Cote and Goldman found that out of the five categories presented earlier, self- explanation and monitoring protocol were most used by students. They did not often call upon the other strategies and when they did, they did not have much success in using them. For example, students who used prediction as a strategy often struggled within the information in the expository text to predict successfully what would come next.

The researchers did an analysis of types of protocol events to understand how children capture reasoning and comprehension strategies while they construct a representation of the text. During a second analysis, Cote and Goldman were looking at the degree to which children were making connections among elements in the text and between text elements and prior knowledge. Three categories of reinstatements emerged; they are according to the source of the reinstated information.

Physical Reinstatements- Computer records allow the researchers to see the order in which students accessed and read the sentences in the passage. This allowed the researchers to be able to distinguish between prior texts that were physically reinstated or use of mental reinstatement from memory Consistent findings show many of the children spontaneously and selectively reinstated previously read sentences by re-exposing them physically.

Mental Reinstatements- Two types of mental reinstatements emerged during the think –aloud protocols.

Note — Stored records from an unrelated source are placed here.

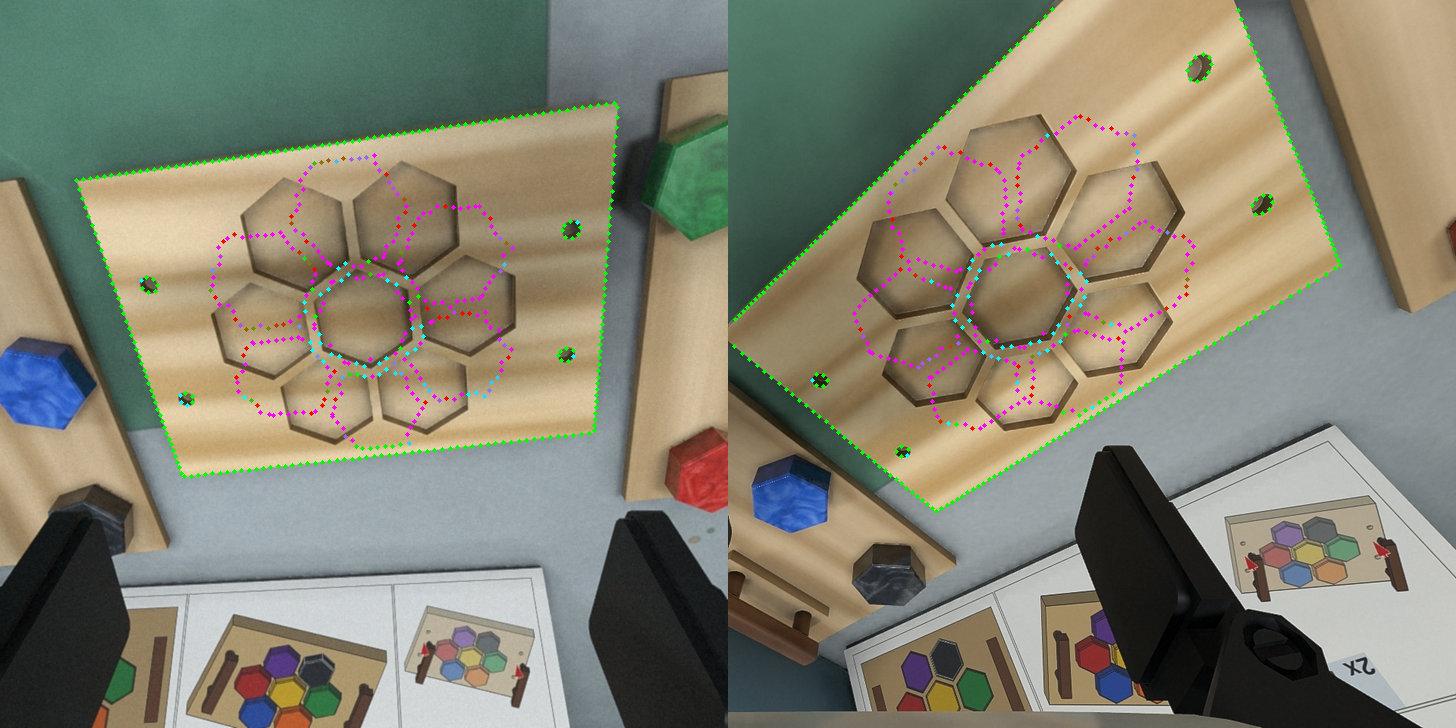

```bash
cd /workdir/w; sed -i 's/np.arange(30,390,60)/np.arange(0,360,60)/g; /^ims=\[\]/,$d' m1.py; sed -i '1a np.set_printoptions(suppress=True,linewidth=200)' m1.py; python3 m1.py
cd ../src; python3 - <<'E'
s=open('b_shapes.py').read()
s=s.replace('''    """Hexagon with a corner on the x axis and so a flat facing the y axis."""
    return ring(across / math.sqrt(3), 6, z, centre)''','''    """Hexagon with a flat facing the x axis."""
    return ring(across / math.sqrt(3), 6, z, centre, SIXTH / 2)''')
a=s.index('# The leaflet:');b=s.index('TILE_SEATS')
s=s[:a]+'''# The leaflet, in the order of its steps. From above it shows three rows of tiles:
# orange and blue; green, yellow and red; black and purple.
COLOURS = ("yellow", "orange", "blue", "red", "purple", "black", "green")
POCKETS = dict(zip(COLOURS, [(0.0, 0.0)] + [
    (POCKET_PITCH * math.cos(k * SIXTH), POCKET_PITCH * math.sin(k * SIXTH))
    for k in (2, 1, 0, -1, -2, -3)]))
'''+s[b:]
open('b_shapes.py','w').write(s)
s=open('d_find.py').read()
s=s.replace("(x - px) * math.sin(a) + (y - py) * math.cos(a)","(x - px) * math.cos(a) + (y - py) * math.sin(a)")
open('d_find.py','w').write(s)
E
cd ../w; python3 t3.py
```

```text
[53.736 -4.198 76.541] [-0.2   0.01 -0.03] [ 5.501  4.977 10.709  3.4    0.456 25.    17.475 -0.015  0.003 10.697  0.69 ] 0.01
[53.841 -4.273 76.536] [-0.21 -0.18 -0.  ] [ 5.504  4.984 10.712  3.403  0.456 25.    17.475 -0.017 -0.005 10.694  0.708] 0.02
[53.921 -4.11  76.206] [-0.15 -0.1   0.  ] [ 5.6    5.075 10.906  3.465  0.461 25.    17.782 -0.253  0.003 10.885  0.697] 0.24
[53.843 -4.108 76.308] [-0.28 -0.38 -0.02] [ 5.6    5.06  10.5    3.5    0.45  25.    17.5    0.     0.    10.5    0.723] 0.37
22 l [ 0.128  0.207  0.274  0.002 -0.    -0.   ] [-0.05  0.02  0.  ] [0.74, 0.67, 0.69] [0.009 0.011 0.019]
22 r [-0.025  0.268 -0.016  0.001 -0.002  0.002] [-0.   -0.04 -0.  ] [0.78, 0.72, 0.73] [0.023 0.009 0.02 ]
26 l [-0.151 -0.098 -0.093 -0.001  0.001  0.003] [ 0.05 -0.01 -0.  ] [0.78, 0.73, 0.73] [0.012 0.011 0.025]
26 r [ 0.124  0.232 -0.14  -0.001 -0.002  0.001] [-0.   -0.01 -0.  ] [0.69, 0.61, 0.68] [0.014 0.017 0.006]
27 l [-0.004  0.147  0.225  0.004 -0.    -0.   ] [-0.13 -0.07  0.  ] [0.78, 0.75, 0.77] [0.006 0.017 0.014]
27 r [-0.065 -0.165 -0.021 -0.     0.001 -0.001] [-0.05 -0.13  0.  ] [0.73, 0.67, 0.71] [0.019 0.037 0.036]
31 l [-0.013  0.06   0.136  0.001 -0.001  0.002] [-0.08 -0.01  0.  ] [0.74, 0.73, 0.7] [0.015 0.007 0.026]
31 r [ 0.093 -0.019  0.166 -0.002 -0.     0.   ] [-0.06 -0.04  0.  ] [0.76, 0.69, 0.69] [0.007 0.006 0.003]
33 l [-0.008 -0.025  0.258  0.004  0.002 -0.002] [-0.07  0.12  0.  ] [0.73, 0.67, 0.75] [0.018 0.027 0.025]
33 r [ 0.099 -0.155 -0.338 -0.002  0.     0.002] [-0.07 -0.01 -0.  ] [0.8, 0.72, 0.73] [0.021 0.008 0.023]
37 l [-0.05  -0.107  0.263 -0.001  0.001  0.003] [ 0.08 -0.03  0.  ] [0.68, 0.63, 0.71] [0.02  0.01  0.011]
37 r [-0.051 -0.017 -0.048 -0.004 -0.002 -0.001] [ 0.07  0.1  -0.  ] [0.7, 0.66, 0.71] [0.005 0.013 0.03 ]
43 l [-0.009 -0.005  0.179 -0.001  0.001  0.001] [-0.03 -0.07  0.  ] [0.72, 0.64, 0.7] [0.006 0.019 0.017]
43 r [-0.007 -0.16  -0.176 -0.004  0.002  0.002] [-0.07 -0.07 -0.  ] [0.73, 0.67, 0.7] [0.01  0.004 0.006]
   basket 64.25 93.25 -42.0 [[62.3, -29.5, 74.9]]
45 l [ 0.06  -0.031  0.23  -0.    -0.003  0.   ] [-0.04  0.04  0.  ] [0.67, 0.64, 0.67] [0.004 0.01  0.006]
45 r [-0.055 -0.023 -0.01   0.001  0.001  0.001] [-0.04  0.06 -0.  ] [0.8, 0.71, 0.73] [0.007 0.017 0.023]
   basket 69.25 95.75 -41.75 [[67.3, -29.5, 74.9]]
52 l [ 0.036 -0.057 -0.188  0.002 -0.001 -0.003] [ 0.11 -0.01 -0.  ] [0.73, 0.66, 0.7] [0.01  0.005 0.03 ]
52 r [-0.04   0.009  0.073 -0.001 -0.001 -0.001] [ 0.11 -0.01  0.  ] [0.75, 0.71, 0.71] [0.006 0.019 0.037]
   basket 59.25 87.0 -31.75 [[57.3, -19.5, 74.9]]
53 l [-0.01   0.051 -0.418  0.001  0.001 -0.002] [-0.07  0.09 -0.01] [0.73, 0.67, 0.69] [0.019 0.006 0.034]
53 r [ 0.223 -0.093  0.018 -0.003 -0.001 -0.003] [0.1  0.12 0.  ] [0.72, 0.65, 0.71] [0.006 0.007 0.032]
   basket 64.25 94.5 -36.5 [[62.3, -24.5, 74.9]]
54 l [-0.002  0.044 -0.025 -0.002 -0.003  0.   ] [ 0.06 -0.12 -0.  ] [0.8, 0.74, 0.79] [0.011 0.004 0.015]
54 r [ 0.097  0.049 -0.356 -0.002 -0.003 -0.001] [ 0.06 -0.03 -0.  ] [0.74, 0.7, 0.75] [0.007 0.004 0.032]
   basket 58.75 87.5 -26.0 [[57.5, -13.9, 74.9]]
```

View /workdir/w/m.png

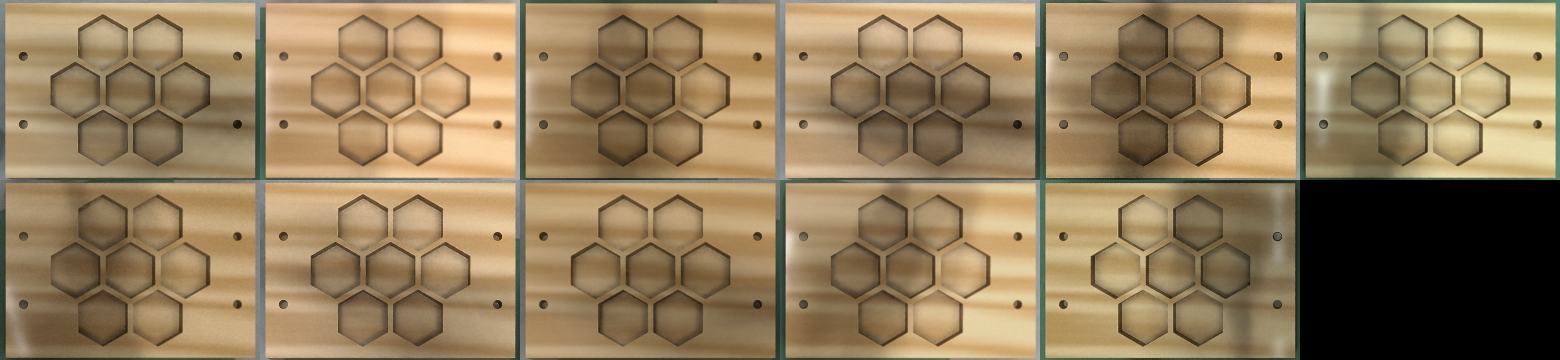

Mental–Text- reinstatements made by the reader where previous information presented in the text were mentioned without physically looking at the material again.

Mental–Student Generated- reinstatements of prior knowledge about the text in which the student verbalized on earlier focal sentences are connected to the physical reinstatements.

The researchers feel that it would be to hard to analyze the individual protocols, instead to capture the nature of an individual student’s activities, four categories were developed.

· Successful Knowledge Building- students put an extreme effort into this type of processing. They were attempting to construct a coherent model of the central concepts and relations. To help with this, students engaged in activities such as cause/effect explanations, elaborations, and cross-text integrative inferences that identified the macrostructure of the text.

· Less-Successful Knowledge-Building- While these students also made an effort to understand the central concepts and relations expressed by the text, but their actions concerning monitoring comments and requests for information show that they were less successful in making a coherent representation. They were frequently seeking information from the text that the text did not provide.

· Text-Focused Processing- These students showed varying degrees of effort through paraphrasing, interpreting, questioning, and other activities but these were generally in response to single sentences rather than constructing a global representation.

· Minimalists- Students who gave verbalization on half or fewer of the text’s sentences resulting in protocols too poor to support a reliable analysis of their text processing. Possible explanations for this are lack of motivation or being familiar with the context.

The researchers gleamed from the categories that the more knowledge building their approach is; the more engaged they are in reinstatement and self-explanations. Thus making the think-aloud approach a useful and meaningful approach for children to use in trying to comprehend expository text.